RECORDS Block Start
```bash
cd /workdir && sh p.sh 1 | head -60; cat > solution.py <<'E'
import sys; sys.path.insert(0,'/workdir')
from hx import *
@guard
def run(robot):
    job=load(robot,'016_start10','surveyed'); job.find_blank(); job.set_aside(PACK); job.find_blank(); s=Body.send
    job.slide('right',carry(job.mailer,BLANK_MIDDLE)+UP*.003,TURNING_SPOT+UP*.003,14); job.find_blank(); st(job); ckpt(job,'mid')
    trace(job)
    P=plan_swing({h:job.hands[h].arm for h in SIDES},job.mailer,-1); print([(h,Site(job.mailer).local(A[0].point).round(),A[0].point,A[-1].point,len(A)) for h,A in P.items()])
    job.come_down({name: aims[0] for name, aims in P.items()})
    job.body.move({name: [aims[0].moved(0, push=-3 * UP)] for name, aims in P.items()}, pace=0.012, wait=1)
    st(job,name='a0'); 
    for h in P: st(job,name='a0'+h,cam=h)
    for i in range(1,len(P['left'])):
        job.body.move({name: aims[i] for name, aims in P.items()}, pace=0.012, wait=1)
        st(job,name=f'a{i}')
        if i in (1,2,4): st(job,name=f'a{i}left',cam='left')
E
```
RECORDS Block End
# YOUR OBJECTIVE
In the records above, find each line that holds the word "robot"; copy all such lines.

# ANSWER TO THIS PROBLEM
def run(robot):
    job=load(robot,'016_start10','surveyed'); job.find_blank(); job.set_aside(PACK); job.find_blank(); s=Body.send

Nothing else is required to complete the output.